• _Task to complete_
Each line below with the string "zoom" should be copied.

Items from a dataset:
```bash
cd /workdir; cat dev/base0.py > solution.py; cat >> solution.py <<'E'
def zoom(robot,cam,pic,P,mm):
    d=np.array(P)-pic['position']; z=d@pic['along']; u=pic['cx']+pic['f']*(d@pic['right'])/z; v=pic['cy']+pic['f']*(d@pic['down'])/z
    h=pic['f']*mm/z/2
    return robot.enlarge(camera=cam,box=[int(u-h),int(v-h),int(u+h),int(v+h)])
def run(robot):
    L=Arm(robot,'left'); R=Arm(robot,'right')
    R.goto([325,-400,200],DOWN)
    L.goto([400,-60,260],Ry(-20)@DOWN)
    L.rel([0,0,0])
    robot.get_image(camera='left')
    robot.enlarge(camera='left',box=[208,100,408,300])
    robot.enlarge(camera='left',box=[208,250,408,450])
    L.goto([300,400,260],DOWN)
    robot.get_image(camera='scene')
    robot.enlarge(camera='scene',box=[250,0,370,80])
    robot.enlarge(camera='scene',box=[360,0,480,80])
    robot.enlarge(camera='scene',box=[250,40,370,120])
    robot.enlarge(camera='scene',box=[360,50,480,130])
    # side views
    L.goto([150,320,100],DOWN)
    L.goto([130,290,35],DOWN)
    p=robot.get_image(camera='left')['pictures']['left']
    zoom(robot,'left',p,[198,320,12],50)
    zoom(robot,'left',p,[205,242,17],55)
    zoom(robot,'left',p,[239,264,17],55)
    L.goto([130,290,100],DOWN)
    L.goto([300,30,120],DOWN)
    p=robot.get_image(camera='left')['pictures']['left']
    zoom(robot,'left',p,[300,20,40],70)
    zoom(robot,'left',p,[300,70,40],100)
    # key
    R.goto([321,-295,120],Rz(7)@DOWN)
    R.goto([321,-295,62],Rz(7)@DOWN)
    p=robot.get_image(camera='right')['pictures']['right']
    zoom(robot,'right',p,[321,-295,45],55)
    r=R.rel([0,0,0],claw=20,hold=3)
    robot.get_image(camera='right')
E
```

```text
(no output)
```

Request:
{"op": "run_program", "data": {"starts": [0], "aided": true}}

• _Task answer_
def zoom(robot,cam,pic,P,mm):
    zoom(robot,'left',p,[198,320,12],50)
    zoom(robot,'left',p,[205,242,17],55)
    zoom(robot,'left',p,[239,264,17],55)
    zoom(robot,'left',p,[300,20,40],70)
    zoom(robot,'left',p,[300,70,40],100)
    zoom(robot,'right',p,[321,-295,45],55)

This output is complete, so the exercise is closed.